Thursday, October 22, 2015

Get Busy Living . . .

Sunday evening my grandfather passed away. Today was his funeral. I thought I would post the eulogy I gave as a memorial to him.

Ben Smith Eulogy

My grandfather, Ben Smith, was bigger than life. There is no better way to describe him. If you met him, you didn’t forget him. He was someone who always made a strong impression. This was in part because he was a strong personality but more importantly it was because he was genuine. He was honest to his core. Honest about who he was, who he was not, what he liked, what he did not, what he expected of you, and what you could expect of him. There was nothing fake, artificial, or put on about Ben Smith.

For a few moments I would like to give a small picture of this man relating a story to each of a few words that I believe aptly but not fully describe him. This is itself in veneration for him because he was such a wonderful storyteller. He had an amazing memory and a great ability to tell a story in a compelling manner. His knowledge of local history, immense wisdom, and unique way he experienced life for 93 years will be greatly missed.

FEAR: Like all of us, Ben Smith had his demons, but like him his were bold, and they shaped his life distinctly. Foremost among these demons was the hurt and confusion that came at age five when his father left the family never to be heard from again. He would cling to the few memories he had as the absence haunted him his whole life. Out of this came a principal he would firmly live and promote in his law practice—family was paramount and a man should always standby his family. That he did.

There were other fears. When he was born, he had a heart murmur. The doctors’ and his family’s fears for his health would lead him to be held out of sports, not allowed to “play too hard”, and told he was sickly. Their fears led to Ben developing a fear of imminent, early death. Despite or perhaps in defiance of this, he proved it quite wrong.

Ben Smith . . . He was always “grandpa” to me, but I’ll say his name a lot because he used to put his name on everything he owned, which actually wasn’t a lot. He was . . . frugal. He was very careful with his money. VERY CAREFUL. He was not someone to spend money including on himself. By any reasonable measure he lived a life of material deprivation. Growing up in the Dust Bowl and the depths of the great depression gave him a fear of economic ruin. This was the source of his frugality. He would proudly tell you that he never signed a promissory note in his life. He was never in debt. He never, ever bought anything on credit.

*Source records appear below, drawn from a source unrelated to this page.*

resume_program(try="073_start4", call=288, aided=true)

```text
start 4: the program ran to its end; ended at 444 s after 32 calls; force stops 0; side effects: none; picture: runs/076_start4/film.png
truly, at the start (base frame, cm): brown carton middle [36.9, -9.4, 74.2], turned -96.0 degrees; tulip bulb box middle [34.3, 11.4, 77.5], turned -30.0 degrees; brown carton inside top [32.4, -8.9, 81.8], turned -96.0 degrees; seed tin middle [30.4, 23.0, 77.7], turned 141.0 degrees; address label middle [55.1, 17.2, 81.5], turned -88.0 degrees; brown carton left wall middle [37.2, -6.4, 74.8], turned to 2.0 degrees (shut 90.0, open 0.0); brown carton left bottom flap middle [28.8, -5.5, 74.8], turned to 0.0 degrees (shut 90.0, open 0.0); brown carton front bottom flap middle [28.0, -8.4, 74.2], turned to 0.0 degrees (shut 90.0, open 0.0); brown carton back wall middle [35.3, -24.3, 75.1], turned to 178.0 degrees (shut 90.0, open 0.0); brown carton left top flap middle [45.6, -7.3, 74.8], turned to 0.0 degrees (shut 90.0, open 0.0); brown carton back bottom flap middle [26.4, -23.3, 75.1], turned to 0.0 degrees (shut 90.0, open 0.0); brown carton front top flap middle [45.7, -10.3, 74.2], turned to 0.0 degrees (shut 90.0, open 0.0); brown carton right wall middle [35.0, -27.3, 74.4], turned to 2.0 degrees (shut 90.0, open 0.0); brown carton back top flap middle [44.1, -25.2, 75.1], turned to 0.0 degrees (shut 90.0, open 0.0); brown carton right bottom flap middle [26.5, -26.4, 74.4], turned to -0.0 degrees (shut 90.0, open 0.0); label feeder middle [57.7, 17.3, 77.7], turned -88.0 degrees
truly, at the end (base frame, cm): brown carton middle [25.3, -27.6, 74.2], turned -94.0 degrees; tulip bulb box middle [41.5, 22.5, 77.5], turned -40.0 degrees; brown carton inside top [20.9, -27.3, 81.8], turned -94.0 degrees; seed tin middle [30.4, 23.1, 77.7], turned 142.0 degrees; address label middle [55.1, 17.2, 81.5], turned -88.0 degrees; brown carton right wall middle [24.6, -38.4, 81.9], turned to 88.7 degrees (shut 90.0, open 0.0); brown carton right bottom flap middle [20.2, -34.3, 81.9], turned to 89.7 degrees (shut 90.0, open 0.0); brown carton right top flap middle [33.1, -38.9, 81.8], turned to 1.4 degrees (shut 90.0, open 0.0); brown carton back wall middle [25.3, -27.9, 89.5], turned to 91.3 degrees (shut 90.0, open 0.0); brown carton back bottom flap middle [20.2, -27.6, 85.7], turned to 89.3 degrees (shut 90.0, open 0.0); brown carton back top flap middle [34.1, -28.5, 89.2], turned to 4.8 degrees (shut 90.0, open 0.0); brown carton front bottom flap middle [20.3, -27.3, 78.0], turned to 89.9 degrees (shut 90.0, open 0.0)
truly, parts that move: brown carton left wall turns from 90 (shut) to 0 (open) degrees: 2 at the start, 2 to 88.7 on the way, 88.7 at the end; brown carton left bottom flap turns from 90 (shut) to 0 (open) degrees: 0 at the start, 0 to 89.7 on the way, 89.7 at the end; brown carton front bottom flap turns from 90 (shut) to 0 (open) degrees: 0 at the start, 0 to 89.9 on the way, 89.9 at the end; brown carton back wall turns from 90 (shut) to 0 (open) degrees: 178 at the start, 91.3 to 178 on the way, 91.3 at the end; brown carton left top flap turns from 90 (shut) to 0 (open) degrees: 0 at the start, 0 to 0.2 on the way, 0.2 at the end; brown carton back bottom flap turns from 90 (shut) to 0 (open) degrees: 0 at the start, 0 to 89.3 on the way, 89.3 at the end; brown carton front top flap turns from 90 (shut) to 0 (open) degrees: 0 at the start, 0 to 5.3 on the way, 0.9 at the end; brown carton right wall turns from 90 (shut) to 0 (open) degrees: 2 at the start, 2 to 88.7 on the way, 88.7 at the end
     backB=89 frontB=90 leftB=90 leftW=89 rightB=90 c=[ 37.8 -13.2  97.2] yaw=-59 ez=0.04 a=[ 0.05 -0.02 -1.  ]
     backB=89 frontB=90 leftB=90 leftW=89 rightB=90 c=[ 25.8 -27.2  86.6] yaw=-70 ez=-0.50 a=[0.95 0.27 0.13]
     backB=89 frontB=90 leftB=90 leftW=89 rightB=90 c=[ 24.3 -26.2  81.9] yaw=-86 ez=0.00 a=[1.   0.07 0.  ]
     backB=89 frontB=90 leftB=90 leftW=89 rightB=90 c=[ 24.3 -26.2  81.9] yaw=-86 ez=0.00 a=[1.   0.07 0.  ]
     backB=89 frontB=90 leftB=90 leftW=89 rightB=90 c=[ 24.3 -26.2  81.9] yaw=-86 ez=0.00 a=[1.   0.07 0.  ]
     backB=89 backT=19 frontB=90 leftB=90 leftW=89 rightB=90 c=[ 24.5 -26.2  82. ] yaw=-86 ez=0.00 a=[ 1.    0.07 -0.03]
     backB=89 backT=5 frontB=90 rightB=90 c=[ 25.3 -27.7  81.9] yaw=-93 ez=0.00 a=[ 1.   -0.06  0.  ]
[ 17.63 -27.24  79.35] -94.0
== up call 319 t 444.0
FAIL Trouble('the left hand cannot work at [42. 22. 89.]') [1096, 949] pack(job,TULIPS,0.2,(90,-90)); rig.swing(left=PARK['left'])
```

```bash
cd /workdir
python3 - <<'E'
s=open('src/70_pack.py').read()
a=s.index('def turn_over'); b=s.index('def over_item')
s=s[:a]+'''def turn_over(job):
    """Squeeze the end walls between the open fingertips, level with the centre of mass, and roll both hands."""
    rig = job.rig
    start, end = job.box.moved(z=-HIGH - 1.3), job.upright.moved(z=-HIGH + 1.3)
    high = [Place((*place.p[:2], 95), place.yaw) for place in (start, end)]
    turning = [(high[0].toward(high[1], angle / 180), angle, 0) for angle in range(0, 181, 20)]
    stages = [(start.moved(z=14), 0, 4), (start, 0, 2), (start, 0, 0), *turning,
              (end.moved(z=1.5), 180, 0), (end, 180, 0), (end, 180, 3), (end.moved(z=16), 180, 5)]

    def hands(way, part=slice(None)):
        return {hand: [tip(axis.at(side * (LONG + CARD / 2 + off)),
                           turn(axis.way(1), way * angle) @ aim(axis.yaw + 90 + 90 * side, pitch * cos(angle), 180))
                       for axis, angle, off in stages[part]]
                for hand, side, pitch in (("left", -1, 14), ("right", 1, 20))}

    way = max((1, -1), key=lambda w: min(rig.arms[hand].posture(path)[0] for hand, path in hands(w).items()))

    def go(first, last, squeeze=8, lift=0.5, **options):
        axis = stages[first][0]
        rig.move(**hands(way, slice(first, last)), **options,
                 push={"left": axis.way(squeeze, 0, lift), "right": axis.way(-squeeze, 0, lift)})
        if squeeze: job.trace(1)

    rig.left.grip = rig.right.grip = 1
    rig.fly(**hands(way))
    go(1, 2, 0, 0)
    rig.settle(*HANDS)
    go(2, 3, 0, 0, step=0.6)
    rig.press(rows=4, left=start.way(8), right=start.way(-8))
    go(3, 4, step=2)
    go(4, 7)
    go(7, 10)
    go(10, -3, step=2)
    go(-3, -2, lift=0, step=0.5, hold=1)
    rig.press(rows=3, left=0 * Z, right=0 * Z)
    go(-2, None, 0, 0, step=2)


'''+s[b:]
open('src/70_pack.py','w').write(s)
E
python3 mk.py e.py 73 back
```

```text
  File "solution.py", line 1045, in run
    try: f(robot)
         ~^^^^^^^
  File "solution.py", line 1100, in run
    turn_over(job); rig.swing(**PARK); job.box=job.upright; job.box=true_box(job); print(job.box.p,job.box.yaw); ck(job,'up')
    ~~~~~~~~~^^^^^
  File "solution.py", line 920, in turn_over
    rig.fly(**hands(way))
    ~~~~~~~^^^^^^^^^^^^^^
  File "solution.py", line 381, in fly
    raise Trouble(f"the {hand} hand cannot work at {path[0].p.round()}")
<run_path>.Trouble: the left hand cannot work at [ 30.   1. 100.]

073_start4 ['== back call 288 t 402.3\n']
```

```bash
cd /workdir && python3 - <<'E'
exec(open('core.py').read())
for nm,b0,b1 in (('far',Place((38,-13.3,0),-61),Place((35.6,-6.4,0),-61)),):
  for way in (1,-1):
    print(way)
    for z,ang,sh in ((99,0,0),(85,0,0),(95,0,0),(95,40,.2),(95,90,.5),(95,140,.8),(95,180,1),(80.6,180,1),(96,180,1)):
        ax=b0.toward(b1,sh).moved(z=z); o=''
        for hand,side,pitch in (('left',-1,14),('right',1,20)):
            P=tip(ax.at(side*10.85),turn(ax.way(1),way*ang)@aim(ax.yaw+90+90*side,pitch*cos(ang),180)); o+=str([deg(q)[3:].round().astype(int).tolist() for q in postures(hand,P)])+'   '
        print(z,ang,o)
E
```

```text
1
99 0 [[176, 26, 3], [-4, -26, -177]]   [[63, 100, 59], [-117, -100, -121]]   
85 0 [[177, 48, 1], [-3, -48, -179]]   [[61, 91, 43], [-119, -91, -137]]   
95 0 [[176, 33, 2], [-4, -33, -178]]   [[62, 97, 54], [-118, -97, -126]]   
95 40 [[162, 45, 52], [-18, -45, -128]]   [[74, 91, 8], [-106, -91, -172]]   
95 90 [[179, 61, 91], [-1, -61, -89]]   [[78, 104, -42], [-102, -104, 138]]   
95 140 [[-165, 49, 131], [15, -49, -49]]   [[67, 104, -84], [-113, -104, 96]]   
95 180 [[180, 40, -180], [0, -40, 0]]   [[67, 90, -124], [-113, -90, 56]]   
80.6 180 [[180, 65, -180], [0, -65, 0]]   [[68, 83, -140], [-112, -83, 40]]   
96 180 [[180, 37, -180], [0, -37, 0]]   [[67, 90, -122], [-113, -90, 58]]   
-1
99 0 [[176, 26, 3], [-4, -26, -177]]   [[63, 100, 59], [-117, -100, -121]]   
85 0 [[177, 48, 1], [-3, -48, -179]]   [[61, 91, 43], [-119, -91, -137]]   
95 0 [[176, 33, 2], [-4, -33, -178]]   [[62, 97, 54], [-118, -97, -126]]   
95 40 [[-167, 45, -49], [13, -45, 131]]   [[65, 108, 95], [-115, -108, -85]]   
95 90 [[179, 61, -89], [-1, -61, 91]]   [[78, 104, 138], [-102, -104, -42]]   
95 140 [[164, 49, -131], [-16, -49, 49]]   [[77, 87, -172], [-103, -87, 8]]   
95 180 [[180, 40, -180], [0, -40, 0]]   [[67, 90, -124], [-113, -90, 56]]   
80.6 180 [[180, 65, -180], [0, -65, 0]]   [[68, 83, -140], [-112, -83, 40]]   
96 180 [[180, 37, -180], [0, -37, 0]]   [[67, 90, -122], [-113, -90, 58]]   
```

There were other demons he fought. He was a horrible swimmer; so of course he joined the navy. The things he saw in World War II gave him nightmares that would wake him in terror the rest of his life. Despite an upbringing in an era that embraced racism and other forms of prejudice and himself being a child of that era, he grew up to be a lawyer whose clients were among the most vulnerable including racial minorities, single mothers, and disabled veterans. His clients were the poor, the downtrodden. He faithfully fought for the little guy. He showed kindness to those who needed it most.

Ben Smith wasn’t ruled by fear; he wasn’t conquered by demons. These stories aren’t about fear; they aren’t about demons. They are about defiance. Ben Smith was defiant.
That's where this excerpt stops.